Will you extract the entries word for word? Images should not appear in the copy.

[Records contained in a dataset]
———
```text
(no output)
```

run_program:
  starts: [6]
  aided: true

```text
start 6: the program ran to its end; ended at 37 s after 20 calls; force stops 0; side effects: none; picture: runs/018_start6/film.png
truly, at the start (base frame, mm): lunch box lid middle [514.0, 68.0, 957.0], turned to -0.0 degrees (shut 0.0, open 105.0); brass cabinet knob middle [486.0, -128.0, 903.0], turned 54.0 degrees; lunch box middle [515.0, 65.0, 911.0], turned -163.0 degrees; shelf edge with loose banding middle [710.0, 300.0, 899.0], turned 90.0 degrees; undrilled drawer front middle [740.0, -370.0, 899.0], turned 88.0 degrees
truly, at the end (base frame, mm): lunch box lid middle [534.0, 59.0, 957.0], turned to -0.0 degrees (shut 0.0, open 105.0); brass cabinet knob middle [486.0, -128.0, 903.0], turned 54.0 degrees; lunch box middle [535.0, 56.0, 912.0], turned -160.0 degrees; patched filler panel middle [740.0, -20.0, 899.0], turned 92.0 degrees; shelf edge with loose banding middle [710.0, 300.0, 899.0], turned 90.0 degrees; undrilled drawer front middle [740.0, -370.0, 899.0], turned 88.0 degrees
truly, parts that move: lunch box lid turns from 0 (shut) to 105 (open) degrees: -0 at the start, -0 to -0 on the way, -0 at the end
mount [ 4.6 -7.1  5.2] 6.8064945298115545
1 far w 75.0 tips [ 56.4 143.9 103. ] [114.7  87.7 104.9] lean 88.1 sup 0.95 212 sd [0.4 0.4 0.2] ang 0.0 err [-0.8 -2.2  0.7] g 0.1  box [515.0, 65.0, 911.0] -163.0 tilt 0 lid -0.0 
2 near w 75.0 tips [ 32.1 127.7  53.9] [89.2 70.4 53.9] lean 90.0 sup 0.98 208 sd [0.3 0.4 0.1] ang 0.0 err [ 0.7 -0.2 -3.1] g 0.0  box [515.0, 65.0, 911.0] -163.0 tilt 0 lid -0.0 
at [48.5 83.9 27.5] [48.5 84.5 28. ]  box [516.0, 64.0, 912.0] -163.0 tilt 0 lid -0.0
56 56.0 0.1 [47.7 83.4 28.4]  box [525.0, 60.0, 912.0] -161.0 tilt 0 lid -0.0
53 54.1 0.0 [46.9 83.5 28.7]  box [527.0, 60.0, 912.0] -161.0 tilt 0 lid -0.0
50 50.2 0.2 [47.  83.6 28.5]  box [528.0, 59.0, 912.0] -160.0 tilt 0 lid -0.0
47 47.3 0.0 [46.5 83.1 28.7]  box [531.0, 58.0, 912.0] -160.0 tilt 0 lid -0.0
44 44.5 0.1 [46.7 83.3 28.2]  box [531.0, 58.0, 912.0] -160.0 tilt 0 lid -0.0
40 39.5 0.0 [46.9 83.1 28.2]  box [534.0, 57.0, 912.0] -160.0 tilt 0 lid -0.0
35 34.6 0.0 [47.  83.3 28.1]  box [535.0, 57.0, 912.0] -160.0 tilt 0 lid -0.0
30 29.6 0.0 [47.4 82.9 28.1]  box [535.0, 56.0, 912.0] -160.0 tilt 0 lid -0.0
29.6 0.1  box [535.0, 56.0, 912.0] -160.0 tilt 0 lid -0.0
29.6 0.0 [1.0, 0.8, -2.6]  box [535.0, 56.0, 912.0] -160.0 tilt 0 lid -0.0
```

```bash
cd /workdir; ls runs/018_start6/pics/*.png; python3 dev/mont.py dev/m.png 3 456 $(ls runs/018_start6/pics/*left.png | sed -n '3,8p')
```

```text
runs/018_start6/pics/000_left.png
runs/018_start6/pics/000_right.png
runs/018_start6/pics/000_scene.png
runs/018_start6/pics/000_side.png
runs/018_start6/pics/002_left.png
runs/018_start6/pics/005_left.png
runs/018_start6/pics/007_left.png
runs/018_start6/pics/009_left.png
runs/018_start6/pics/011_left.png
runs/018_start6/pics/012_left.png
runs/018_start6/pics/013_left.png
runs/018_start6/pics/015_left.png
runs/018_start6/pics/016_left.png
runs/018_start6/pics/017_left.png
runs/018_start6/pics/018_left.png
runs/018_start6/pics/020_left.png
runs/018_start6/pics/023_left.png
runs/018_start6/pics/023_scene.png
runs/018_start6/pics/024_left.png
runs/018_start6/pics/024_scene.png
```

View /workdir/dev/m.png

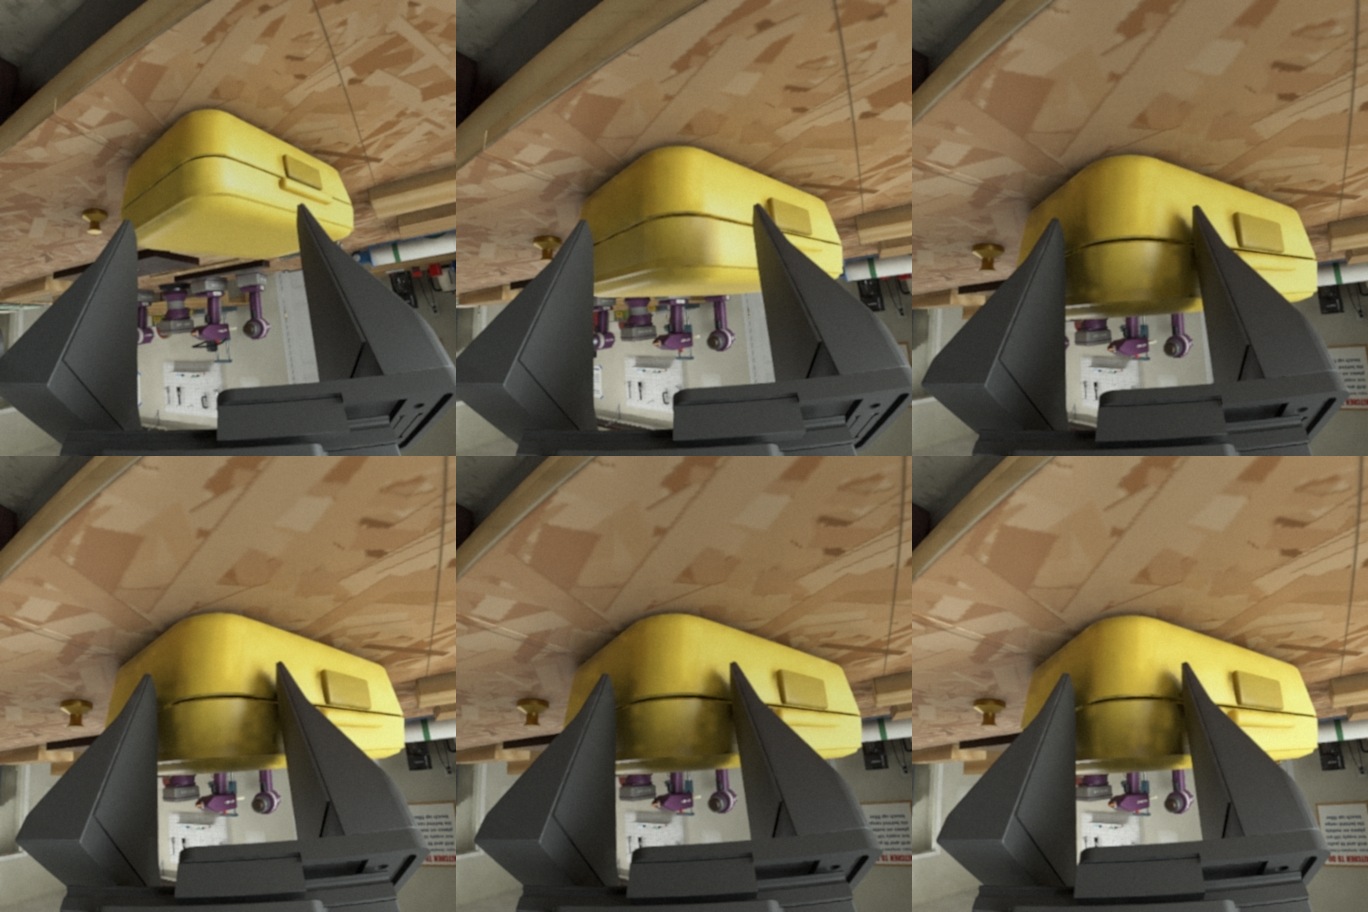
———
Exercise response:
```text
(no output)
```

run_program:
  starts: [6]
  aided: true

```text
start 6: the program ran to its end; ended at 37 s after 20 calls; force stops 0; side effects: none; picture: runs/018_start6/film.png
truly, at the start (base frame, mm): lunch box lid middle [514.0, 68.0, 957.0], turned to -0.0 degrees (shut 0.0, open 105.0); brass cabinet knob middle [486.0, -128.0, 903.0], turned 54.0 degrees; lunch box middle [515.0, 65.0, 911.0], turned -163.0 degrees; shelf edge with loose banding middle [710.0, 300.0, 899.0], turned 90.0 degrees; undrilled drawer front middle [740.0, -370.0, 899.0], turned 88.0 degrees
truly, at the end (base frame, mm): lunch box lid middle [534.0, 59.0, 957.0], turned to -0.0 degrees (shut 0.0, open 105.0); brass cabinet knob middle [486.0, -128.0, 903.0], turned 54.0 degrees; lunch box middle [535.0, 56.0, 912.0], turned -160.0 degrees; patched filler panel middle [740.0, -20.0, 899.0], turned 92.0 degrees; shelf edge with loose banding middle [710.0, 300.0, 899.0], turned 90.0 degrees; undrilled drawer front middle [740.0, -370.0, 899.0], turned 88.0 degrees
truly, parts that move: lunch box lid turns from 0 (shut) to 105 (open) degrees: -0 at the start, -0 to -0 on the way, -0 at the end
mount [ 4.6 -7.1  5.2] 6.8064945298115545
1 far w 75.0 tips [ 56.4 143.9 103. ] [114.7  87.7 104.9] lean 88.1 sup 0.95 212 sd [0.4 0.4 0.2] ang 0.0 err [-0.8 -2.2  0.7] g 0.1  box [515.0, 65.0, 911.0] -163.0 tilt 0 lid -0.0 
2 near w 75.0 tips [ 32.1 127.7  53.9] [89.2 70.4 53.9] lean 90.0 sup 0.98 208 sd [0.3 0.4 0.1] ang 0.0 err [ 0.7 -0.2 -3.1] g 0.0  box [515.0, 65.0, 911.0] -163.0 tilt 0 lid -0.0 
at [48.5 83.9 27.5] [48.5 84.5 28. ]  box [516.0, 64.0, 912.0] -163.0 tilt 0 lid -0.0
56 56.0 0.1 [47.7 83.4 28.4]  box [525.0, 60.0, 912.0] -161.0 tilt 0 lid -0.0
53 54.1 0.0 [46.9 83.5 28.7]  box [527.0, 60.0, 912.0] -161.0 tilt 0 lid -0.0
50 50.2 0.2 [47.  83.6 28.5]  box [528.0, 59.0, 912.0] -160.0 tilt 0 lid -0.0
47 47.3 0.0 [46.5 83.1 28.7]  box [531.0, 58.0, 912.0] -160.0 tilt 0 lid -0.0
44 44.5 0.1 [46.7 83.3 28.2]  box [531.0, 58.0, 912.0] -160.0 tilt 0 lid -0.0
40 39.5 0.0 [46.9 83.1 28.2]  box [534.0, 57.0, 912.0] -160.0 tilt 0 lid -0.0
35 34.6 0.0 [47.  83.3 28.1]  box [535.0, 57.0, 912.0] -160.0 tilt 0 lid -0.0
30 29.6 0.0 [47.4 82.9 28.1]  box [535.0, 56.0, 912.0] -160.0 tilt 0 lid -0.0
29.6 0.1  box [535.0, 56.0, 912.0] -160.0 tilt 0 lid -0.0
29.6 0.0 [1.0, 0.8, -2.6]  box [535.0, 56.0, 912.0] -160.0 tilt 0 lid -0.0
```

```bash
cd /workdir; ls runs/018_start6/pics/*.png; python3 dev/mont.py dev/m.png 3 456 $(ls runs/018_start6/pics/*left.png | sed -n '3,8p')
```

```text
runs/018_start6/pics/000_left.png
runs/018_start6/pics/000_right.png
runs/018_start6/pics/000_scene.png
runs/018_start6/pics/000_side.png
runs/018_start6/pics/002_left.png
runs/018_start6/pics/005_left.png
runs/018_start6/pics/007_left.png
runs/018_start6/pics/009_left.png
runs/018_start6/pics/011_left.png
runs/018_start6/pics/012_left.png
runs/018_start6/pics/013_left.png
runs/018_start6/pics/015_left.png
runs/018_start6/pics/016_left.png
runs/018_start6/pics/017_left.png
runs/018_start6/pics/018_left.png
runs/018_start6/pics/020_left.png
runs/018_start6/pics/023_left.png
runs/018_start6/pics/023_scene.png
runs/018_start6/pics/024_left.png
runs/018_start6/pics/024_scene.png
```

View /workdir/dev/m.png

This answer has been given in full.